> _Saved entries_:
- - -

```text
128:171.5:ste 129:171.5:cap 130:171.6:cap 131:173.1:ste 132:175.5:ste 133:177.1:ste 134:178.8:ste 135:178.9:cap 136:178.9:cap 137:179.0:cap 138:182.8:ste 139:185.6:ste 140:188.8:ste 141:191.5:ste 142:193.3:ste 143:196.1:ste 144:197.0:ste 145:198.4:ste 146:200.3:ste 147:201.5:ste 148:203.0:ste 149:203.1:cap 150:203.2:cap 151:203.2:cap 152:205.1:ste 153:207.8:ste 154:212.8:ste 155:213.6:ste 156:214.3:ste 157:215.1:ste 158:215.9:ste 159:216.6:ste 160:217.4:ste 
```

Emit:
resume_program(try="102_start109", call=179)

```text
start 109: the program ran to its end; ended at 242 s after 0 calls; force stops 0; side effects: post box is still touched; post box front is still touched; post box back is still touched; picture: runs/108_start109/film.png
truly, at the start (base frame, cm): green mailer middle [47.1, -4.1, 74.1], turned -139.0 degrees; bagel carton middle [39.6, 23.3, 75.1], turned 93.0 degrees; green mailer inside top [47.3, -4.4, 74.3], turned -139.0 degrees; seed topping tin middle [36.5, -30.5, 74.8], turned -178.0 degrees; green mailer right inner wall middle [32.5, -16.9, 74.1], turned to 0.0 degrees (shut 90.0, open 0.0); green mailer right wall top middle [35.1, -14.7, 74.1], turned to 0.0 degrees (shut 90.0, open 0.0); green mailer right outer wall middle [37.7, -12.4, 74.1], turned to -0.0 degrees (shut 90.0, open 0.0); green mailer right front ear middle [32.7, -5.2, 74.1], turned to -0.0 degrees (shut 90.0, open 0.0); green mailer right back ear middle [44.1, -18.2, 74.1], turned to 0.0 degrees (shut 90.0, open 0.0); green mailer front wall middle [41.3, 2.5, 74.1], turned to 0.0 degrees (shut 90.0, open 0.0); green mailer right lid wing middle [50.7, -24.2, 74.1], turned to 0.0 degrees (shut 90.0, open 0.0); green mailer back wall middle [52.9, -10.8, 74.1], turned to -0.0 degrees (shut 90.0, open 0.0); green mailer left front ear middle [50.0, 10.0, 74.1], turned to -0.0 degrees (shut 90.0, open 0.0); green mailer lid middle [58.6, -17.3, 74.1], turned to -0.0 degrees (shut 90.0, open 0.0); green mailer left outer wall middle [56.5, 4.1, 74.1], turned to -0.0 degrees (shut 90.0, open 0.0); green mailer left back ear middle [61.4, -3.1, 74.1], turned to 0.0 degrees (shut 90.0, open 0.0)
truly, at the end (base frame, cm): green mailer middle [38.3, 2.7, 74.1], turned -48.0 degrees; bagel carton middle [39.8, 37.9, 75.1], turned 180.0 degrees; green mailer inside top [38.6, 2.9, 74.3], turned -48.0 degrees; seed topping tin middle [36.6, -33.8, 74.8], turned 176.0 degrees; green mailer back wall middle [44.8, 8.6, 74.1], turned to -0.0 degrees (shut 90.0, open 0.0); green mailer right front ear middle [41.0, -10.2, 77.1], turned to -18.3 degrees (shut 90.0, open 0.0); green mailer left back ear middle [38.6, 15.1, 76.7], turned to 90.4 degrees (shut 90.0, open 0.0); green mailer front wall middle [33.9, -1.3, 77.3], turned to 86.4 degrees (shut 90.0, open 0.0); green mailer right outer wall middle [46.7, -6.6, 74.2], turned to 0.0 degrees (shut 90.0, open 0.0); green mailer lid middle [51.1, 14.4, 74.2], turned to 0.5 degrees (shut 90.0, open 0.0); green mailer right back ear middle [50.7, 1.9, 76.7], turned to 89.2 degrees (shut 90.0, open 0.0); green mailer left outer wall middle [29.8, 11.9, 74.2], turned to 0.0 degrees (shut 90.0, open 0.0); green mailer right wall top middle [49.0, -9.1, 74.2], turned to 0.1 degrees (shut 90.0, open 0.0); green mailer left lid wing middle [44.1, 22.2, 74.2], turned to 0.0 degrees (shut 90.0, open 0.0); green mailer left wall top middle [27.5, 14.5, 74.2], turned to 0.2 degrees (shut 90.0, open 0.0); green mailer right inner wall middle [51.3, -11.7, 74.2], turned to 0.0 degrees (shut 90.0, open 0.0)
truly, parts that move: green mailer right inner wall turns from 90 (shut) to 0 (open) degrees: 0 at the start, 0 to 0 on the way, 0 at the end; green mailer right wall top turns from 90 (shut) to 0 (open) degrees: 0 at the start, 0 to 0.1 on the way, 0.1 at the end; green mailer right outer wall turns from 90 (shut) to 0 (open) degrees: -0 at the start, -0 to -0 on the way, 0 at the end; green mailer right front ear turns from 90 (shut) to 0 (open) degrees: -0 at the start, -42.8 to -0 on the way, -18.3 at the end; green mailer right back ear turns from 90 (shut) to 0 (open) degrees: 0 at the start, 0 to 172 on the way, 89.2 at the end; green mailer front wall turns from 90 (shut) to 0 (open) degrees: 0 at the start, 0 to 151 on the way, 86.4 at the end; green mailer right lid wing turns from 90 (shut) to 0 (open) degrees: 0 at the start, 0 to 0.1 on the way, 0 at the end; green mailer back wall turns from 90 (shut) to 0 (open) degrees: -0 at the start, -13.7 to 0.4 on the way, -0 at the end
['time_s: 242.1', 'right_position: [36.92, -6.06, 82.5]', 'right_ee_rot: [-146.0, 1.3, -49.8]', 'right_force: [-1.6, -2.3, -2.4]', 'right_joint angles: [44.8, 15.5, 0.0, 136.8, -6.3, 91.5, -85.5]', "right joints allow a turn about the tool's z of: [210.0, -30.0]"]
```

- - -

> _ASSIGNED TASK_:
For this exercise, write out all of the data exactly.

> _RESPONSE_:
```text
128:171.5:ste 129:171.5:cap 130:171.6:cap 131:173.1:ste 132:175.5:ste 133:177.1:ste 134:178.8:ste 135:178.9:cap 136:178.9:cap 137:179.0:cap 138:182.8:ste 139:185.6:ste 140:188.8:ste 141:191.5:ste 142:193.3:ste 143:196.1:ste 144:197.0:ste 145:198.4:ste 146:200.3:ste 147:201.5:ste 148:203.0:ste 149:203.1:cap 150:203.2:cap 151:203.2:cap 152:205.1:ste 153:207.8:ste 154:212.8:ste 155:213.6:ste 156:214.3:ste 157:215.1:ste 158:215.9:ste 159:216.6:ste 160:217.4:ste 
```

Emit:
resume_program(try="102_start109", call=179)

```text
start 109: the program ran to its end; ended at 242 s after 0 calls; force stops 0; side effects: post box is still touched; post box front is still touched; post box back is still touched; picture: runs/108_start109/film.png
truly, at the start (base frame, cm): green mailer middle [47.1, -4.1, 74.1], turned -139.0 degrees; bagel carton middle [39.6, 23.3, 75.1], turned 93.0 degrees; green mailer inside top [47.3, -4.4, 74.3], turned -139.0 degrees; seed topping tin middle [36.5, -30.5, 74.8], turned -178.0 degrees; green mailer right inner wall middle [32.5, -16.9, 74.1], turned to 0.0 degrees (shut 90.0, open 0.0); green mailer right wall top middle [35.1, -14.7, 74.1], turned to 0.0 degrees (shut 90.0, open 0.0); green mailer right outer wall middle [37.7, -12.4, 74.1], turned to -0.0 degrees (shut 90.0, open 0.0); green mailer right front ear middle [32.7, -5.2, 74.1], turned to -0.0 degrees (shut 90.0, open 0.0); green mailer right back ear middle [44.1, -18.2, 74.1], turned to 0.0 degrees (shut 90.0, open 0.0); green mailer front wall middle [41.3, 2.5, 74.1], turned to 0.0 degrees (shut 90.0, open 0.0); green mailer right lid wing middle [50.7, -24.2, 74.1], turned to 0.0 degrees (shut 90.0, open 0.0); green mailer back wall middle [52.9, -10.8, 74.1], turned to -0.0 degrees (shut 90.0, open 0.0); green mailer left front ear middle [50.0, 10.0, 74.1], turned to -0.0 degrees (shut 90.0, open 0.0); green mailer lid middle [58.6, -17.3, 74.1], turned to -0.0 degrees (shut 90.0, open 0.0); green mailer left outer wall middle [56.5, 4.1, 74.1], turned to -0.0 degrees (shut 90.0, open 0.0); green mailer left back ear middle [61.4, -3.1, 74.1], turned to 0.0 degrees (shut 90.0, open 0.0)
truly, at the end (base frame, cm): green mailer middle [38.3, 2.7, 74.1], turned -48.0 degrees; bagel carton middle [39.8, 37.9, 75.1], turned 180.0 degrees; green mailer inside top [38.6, 2.9, 74.3], turned -48.0 degrees; seed topping tin middle [36.6, -33.8, 74.8], turned 176.0 degrees; green mailer back wall middle [44.8, 8.6, 74.1], turned to -0.0 degrees (shut 90.0, open 0.0); green mailer right front ear middle [41.0, -10.2, 77.1], turned to -18.3 degrees (shut 90.0, open 0.0); green mailer left back ear middle [38.6, 15.1, 76.7], turned to 90.4 degrees (shut 90.0, open 0.0); green mailer front wall middle [33.9, -1.3, 77.3], turned to 86.4 degrees (shut 90.0, open 0.0); green mailer right outer wall middle [46.7, -6.6, 74.2], turned to 0.0 degrees (shut 90.0, open 0.0); green mailer lid middle [51.1, 14.4, 74.2], turned to 0.5 degrees (shut 90.0, open 0.0); green mailer right back ear middle [50.7, 1.9, 76.7], turned to 89.2 degrees (shut 90.0, open 0.0); green mailer left outer wall middle [29.8, 11.9, 74.2], turned to 0.0 degrees (shut 90.0, open 0.0); green mailer right wall top middle [49.0, -9.1, 74.2], turned to 0.1 degrees (shut 90.0, open 0.0); green mailer left lid wing middle [44.1, 22.2, 74.2], turned to 0.0 degrees (shut 90.0, open 0.0); green mailer left wall top middle [27.5, 14.5, 74.2], turned to 0.2 degrees (shut 90.0, open 0.0); green mailer right inner wall middle [51.3, -11.7, 74.2], turned to 0.0 degrees (shut 90.0, open 0.0)
truly, parts that move: green mailer right inner wall turns from 90 (shut) to 0 (open) degrees: 0 at the start, 0 to 0 on the way, 0 at the end; green mailer right wall top turns from 90 (shut) to 0 (open) degrees: 0 at the start, 0 to 0.1 on the way, 0.1 at the end; green mailer right outer wall turns from 90 (shut) to 0 (open) degrees: -0 at the start, -0 to -0 on the way, 0 at the end; green mailer right front ear turns from 90 (shut) to 0 (open) degrees: -0 at the start, -42.8 to -0 on the way, -18.3 at the end; green mailer right back ear turns from 90 (shut) to 0 (open) degrees: 0 at the start, 0 to 172 on the way, 89.2 at the end; green mailer front wall turns from 90 (shut) to 0 (open) degrees: 0 at the start, 0 to 151 on the way, 86.4 at the end; green mailer right lid wing turns from 90 (shut) to 0 (open) degrees: 0 at the start, 0 to 0.1 on the way, 0 at the end; green mailer back wall turns from 90 (shut) to 0 (open) degrees: -0 at the start, -13.7 to 0.4 on the way, -0 at the end
['time_s: 242.1', 'right_position: [36.92, -6.06, 82.5]', 'right_ee_rot: [-146.0, 1.3, -49.8]', 'right_force: [-1.6, -2.3, -2.4]', 'right_joint angles: [44.8, 15.5, 0.0, 136.8, -6.3, 91.5, -85.5]', "right joints allow a turn about the tool's z of: [210.0, -30.0]"]
```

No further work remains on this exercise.